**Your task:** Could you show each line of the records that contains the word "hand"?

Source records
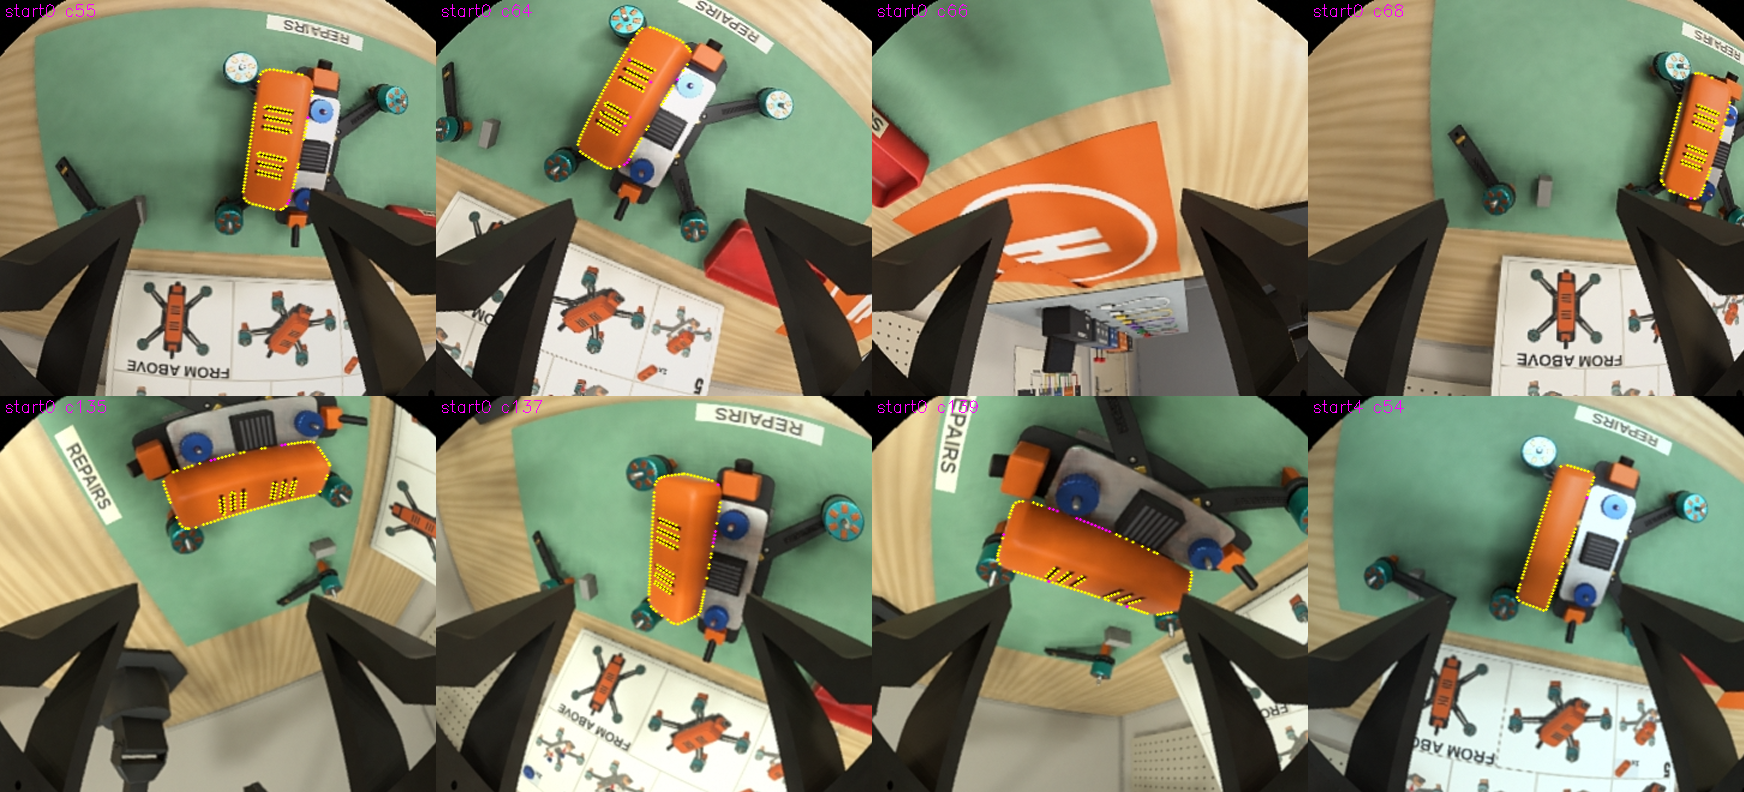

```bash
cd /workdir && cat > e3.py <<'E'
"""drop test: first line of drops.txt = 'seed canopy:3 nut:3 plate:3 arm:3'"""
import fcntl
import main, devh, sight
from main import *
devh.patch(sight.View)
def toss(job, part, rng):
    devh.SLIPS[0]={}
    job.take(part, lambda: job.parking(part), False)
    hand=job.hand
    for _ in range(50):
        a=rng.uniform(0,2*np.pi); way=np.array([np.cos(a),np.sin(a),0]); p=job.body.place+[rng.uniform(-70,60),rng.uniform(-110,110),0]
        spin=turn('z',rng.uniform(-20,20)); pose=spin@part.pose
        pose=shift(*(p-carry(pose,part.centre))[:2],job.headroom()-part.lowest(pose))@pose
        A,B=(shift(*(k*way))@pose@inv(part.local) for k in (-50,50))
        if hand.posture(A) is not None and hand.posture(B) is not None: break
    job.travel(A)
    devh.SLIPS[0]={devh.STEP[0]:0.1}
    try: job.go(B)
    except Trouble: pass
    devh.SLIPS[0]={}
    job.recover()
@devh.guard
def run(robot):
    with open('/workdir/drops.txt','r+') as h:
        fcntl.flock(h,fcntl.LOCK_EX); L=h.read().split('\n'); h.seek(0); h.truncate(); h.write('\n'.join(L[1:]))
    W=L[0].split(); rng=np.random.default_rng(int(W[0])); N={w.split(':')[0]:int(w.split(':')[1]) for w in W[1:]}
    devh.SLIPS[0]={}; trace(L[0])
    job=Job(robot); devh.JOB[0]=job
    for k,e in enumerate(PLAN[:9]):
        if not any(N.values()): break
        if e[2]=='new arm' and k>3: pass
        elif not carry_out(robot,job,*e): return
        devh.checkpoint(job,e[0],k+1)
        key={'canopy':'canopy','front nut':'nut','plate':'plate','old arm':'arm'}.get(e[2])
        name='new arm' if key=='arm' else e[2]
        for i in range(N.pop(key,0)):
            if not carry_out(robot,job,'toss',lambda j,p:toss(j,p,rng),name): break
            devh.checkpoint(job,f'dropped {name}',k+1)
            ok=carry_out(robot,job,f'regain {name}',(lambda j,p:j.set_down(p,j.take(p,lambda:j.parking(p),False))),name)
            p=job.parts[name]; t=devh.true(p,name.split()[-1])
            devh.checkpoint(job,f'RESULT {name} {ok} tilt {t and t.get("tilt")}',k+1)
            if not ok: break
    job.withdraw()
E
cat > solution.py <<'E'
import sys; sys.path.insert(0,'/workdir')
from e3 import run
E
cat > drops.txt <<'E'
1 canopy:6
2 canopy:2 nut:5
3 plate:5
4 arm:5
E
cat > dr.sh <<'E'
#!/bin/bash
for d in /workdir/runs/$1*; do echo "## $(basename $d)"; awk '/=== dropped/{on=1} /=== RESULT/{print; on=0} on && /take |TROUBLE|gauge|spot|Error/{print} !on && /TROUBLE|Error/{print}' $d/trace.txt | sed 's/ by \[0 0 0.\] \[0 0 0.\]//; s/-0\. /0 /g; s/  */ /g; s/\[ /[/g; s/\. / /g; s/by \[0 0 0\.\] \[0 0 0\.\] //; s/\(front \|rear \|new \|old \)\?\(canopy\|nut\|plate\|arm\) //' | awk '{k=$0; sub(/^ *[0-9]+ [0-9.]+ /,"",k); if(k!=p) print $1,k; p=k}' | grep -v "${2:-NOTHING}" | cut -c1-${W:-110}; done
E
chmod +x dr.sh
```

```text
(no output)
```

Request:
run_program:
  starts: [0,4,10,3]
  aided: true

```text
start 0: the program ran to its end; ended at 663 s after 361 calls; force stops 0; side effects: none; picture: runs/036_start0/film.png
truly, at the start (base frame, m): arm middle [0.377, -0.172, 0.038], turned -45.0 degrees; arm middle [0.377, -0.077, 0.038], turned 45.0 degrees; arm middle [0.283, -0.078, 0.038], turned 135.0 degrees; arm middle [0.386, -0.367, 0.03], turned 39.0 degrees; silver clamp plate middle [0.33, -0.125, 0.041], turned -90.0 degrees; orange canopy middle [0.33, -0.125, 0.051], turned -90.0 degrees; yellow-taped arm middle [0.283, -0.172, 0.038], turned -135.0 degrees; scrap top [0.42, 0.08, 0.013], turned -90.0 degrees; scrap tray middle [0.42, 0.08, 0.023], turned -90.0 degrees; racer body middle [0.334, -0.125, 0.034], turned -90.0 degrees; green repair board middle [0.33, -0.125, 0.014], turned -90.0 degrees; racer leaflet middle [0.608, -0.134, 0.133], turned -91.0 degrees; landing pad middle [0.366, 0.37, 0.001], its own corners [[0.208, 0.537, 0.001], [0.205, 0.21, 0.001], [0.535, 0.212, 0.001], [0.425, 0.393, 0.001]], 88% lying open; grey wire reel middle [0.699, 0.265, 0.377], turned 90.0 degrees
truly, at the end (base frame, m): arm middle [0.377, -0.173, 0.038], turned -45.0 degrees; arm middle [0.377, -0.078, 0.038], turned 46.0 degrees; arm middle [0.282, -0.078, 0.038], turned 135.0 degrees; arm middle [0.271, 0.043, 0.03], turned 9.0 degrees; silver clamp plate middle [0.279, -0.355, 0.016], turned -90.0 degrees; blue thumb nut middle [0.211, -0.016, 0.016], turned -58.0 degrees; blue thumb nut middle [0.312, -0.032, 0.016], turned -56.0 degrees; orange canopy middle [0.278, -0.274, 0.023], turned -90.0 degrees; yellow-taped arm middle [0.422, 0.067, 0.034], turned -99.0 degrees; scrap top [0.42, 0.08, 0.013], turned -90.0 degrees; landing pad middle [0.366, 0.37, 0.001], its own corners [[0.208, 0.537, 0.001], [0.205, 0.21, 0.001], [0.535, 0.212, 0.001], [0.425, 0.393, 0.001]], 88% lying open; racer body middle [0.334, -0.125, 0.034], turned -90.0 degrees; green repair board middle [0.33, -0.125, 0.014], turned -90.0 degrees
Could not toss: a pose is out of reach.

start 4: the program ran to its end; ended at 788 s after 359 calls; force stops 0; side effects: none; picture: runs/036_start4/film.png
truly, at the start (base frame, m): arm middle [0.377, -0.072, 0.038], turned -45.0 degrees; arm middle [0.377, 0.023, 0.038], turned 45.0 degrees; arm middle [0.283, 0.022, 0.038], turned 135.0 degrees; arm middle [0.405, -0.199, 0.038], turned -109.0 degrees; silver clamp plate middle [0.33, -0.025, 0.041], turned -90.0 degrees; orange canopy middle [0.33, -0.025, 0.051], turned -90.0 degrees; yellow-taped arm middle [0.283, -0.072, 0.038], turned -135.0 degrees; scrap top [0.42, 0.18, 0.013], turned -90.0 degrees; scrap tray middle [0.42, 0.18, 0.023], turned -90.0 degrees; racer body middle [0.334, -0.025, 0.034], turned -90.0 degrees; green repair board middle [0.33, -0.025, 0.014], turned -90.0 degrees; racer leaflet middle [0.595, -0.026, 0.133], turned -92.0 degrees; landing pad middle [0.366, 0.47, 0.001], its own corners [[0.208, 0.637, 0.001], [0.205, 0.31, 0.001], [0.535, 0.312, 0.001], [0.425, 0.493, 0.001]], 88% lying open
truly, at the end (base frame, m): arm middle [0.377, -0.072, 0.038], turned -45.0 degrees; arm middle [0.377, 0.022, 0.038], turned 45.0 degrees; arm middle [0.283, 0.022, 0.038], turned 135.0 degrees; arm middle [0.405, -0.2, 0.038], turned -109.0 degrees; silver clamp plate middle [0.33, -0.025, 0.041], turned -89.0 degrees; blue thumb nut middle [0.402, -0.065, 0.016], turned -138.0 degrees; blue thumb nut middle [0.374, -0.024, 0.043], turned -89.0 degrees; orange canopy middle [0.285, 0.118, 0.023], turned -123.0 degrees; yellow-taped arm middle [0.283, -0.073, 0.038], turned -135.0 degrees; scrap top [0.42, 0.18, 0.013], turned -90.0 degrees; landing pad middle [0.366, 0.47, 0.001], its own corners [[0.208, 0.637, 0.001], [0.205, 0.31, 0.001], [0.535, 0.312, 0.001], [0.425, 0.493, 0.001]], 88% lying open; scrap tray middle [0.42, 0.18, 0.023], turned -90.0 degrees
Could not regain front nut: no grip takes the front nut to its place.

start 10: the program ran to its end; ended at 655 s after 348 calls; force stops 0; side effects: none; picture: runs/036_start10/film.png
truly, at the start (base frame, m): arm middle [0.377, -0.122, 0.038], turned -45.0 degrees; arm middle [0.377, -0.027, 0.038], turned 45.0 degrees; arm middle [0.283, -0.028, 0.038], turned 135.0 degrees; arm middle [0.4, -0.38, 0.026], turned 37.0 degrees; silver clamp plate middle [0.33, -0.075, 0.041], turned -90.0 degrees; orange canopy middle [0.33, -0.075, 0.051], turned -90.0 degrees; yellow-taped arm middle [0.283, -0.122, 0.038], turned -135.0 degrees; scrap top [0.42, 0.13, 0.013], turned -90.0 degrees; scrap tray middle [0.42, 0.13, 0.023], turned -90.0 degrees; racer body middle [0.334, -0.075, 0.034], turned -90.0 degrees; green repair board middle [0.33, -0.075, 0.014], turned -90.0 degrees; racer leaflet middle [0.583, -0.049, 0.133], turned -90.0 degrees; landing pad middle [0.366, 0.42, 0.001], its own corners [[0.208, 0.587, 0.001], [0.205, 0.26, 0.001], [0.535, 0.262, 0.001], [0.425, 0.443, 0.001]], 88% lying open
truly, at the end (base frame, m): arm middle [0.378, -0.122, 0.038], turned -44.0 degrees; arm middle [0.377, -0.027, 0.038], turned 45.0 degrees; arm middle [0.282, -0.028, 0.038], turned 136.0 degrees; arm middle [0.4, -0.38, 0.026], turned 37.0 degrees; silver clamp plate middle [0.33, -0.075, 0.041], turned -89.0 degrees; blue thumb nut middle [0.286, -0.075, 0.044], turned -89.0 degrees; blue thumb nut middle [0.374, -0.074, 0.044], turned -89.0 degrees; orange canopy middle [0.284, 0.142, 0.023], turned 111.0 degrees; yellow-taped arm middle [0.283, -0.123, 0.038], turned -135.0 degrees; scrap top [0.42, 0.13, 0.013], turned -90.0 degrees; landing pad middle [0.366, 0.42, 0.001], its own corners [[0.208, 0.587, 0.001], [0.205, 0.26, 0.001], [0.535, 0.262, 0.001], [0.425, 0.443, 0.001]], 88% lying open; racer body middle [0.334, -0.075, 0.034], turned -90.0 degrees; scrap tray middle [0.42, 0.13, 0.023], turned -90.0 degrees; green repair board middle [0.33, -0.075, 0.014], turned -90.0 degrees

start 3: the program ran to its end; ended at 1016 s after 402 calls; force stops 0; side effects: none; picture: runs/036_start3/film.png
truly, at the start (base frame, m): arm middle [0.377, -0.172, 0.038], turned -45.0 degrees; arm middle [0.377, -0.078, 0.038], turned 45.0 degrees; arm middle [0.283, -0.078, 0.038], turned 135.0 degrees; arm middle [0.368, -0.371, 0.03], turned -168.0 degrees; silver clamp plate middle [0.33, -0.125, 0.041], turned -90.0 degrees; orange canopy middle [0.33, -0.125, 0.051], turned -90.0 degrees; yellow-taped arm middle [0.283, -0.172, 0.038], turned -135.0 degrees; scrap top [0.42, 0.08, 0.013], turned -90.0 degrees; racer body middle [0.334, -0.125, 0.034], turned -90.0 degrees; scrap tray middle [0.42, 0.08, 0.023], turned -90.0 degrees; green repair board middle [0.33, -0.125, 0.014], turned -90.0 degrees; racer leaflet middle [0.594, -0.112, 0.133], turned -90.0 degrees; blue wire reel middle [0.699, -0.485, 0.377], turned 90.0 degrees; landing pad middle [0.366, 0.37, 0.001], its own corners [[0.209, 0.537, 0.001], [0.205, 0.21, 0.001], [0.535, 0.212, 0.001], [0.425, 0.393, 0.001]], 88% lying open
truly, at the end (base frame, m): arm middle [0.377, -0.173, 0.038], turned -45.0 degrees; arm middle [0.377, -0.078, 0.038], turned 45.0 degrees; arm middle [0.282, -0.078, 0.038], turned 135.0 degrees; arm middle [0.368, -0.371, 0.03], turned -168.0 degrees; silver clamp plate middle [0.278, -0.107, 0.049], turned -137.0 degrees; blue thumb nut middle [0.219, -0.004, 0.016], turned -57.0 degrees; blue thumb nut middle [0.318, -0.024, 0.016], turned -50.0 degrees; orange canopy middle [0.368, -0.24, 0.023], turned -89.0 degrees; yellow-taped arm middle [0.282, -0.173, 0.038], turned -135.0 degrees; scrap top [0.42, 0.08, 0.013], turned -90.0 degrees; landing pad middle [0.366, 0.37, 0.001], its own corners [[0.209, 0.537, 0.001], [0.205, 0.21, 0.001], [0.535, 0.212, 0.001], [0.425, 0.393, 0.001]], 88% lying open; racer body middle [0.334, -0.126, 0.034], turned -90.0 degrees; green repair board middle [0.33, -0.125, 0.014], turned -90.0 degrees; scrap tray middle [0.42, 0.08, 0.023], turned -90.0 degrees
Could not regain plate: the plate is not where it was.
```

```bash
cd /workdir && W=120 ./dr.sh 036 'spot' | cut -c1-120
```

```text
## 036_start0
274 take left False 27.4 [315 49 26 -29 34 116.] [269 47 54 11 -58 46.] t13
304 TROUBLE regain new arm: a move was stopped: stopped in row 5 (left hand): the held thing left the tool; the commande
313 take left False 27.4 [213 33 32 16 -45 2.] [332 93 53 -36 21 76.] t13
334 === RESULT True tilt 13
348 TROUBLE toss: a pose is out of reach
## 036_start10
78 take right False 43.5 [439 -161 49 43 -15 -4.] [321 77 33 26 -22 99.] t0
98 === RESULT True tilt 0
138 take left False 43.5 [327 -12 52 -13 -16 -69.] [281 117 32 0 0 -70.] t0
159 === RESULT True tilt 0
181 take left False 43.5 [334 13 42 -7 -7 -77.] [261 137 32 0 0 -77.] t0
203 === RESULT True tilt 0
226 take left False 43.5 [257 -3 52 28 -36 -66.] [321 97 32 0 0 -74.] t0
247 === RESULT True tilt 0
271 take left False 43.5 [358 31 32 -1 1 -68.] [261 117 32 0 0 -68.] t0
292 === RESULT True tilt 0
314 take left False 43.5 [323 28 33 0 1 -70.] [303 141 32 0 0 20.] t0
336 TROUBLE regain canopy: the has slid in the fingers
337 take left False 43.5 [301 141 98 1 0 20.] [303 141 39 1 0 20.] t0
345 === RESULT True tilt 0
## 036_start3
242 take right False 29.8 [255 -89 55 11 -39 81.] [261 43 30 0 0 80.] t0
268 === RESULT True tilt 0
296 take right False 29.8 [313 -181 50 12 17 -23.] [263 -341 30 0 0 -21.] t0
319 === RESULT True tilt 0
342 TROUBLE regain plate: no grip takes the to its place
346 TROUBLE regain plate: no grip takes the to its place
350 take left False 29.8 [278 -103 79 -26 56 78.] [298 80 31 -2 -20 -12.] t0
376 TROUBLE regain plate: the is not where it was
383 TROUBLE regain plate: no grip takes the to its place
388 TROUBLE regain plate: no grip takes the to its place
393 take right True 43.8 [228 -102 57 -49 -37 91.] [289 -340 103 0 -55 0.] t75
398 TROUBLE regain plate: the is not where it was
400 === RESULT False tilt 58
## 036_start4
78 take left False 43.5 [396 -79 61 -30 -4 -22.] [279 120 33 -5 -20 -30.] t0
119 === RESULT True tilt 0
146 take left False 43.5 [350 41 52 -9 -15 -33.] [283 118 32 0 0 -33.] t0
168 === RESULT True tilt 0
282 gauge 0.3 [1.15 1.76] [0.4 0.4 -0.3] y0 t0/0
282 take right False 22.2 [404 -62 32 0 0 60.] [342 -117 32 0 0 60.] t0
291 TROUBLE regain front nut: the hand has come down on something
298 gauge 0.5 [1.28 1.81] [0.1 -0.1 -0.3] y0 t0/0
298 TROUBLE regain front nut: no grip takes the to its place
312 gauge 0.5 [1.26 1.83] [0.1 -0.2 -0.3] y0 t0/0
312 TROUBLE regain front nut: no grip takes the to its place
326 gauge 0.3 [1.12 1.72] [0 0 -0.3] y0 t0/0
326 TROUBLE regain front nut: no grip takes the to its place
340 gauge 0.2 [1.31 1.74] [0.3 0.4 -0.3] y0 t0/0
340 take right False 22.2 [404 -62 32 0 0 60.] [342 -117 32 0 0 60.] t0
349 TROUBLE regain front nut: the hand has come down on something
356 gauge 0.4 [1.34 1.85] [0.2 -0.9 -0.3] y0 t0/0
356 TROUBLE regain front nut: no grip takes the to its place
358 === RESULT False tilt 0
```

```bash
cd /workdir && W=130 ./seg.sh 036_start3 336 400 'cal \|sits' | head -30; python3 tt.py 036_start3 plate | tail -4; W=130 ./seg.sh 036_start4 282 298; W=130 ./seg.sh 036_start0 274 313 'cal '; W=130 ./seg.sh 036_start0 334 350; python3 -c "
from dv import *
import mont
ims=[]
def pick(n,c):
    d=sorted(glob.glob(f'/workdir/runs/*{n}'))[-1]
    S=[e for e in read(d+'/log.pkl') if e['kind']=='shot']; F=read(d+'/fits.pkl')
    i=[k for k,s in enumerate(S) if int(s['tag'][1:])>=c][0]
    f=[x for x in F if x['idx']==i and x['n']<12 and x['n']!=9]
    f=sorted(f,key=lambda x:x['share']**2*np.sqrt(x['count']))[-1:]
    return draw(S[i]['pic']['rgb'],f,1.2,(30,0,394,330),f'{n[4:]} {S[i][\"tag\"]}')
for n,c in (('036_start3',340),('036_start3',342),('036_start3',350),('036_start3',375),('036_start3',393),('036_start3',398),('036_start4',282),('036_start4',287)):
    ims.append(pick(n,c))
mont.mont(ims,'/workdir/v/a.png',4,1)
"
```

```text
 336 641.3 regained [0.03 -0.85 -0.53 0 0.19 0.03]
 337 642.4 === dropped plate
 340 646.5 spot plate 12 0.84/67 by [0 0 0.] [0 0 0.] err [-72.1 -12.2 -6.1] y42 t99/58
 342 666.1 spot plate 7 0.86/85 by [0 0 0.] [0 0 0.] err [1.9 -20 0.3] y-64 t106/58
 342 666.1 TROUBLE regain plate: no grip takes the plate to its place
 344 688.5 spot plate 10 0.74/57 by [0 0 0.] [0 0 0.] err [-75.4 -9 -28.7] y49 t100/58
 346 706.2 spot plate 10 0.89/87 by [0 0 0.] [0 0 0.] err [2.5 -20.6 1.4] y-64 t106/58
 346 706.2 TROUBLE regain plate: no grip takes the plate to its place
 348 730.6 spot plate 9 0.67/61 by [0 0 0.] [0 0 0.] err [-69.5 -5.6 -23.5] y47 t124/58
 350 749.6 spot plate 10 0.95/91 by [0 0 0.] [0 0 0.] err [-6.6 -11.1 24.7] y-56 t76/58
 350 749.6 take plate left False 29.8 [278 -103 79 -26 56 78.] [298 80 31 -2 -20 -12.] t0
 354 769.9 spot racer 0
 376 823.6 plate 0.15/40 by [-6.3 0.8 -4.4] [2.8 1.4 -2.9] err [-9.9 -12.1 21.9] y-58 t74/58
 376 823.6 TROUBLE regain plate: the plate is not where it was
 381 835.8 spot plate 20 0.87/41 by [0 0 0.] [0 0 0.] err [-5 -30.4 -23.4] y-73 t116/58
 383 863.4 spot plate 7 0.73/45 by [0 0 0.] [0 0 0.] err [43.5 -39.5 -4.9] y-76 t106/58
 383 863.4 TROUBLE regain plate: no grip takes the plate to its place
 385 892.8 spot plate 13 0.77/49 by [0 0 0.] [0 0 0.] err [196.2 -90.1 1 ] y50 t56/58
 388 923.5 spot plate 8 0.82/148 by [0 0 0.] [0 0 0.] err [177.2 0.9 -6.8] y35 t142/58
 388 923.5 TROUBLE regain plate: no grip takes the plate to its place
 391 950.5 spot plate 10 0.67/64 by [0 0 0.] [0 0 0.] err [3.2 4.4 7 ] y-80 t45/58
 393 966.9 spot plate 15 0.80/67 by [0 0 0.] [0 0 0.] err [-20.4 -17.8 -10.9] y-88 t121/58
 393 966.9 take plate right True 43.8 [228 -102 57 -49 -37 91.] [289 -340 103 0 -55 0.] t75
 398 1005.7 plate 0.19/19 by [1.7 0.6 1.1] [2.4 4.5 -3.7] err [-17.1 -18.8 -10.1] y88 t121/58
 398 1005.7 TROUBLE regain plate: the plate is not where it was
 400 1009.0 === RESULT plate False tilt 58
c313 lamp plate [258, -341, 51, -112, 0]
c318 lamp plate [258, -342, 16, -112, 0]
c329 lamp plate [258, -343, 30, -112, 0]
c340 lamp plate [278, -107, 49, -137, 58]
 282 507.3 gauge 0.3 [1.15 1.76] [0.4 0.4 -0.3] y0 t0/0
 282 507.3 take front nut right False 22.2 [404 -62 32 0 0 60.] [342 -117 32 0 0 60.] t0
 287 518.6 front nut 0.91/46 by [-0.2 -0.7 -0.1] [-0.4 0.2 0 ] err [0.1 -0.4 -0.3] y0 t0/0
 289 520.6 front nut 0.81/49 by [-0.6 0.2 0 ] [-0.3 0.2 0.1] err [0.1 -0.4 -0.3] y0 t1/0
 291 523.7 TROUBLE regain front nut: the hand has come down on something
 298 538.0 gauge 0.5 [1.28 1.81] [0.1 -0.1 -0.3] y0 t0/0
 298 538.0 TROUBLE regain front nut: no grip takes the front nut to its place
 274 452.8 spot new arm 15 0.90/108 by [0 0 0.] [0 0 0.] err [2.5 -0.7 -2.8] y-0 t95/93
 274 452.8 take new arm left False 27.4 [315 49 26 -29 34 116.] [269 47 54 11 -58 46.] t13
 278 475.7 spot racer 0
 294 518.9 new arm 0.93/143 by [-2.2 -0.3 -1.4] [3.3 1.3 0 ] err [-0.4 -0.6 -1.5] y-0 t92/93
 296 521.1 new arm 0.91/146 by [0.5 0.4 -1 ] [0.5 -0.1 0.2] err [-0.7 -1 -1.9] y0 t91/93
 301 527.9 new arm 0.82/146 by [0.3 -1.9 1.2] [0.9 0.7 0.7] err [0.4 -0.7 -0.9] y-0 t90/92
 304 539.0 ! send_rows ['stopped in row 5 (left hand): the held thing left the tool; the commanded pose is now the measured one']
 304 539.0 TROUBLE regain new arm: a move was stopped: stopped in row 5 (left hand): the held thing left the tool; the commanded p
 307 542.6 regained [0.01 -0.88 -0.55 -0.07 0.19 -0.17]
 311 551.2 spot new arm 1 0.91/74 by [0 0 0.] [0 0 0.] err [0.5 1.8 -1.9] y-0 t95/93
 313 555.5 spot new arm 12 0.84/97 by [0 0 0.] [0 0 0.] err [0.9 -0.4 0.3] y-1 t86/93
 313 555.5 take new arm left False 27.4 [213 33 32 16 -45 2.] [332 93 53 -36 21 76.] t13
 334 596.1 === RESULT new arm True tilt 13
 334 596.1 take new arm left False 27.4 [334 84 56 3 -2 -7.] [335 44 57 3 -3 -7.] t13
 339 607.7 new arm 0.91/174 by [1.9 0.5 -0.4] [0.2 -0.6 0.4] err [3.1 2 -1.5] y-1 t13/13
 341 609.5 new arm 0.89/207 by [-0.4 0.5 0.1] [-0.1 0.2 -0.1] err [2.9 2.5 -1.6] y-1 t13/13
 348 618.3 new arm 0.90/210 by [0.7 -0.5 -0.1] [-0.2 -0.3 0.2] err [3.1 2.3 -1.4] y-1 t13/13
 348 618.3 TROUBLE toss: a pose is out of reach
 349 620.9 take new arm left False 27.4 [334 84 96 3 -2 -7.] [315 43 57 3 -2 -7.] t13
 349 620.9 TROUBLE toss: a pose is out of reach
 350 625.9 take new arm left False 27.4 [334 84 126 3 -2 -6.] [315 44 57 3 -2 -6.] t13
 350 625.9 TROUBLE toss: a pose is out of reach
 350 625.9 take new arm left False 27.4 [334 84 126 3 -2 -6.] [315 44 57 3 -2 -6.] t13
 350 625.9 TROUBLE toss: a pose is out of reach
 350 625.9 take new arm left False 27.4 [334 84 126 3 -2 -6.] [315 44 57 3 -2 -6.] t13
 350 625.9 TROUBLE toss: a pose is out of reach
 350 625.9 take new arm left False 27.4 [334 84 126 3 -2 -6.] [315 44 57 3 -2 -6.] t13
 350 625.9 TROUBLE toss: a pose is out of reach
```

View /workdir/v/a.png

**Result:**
    hand=job.hand
        if hand.posture(A) is not None and hand.posture(B) is not None: break
304 TROUBLE regain new arm: a move was stopped: stopped in row 5 (left hand): the held thing left the tool; the commande
291 TROUBLE regain front nut: the hand has come down on something
349 TROUBLE regain front nut: the hand has come down on something
 291 523.7 TROUBLE regain front nut: the hand has come down on something
 304 539.0 ! send_rows ['stopped in row 5 (left hand): the held thing left the tool; the commanded pose is now the measured one']
 304 539.0 TROUBLE regain new arm: a move was stopped: stopped in row 5 (left hand): the held thing left the tool; the commanded p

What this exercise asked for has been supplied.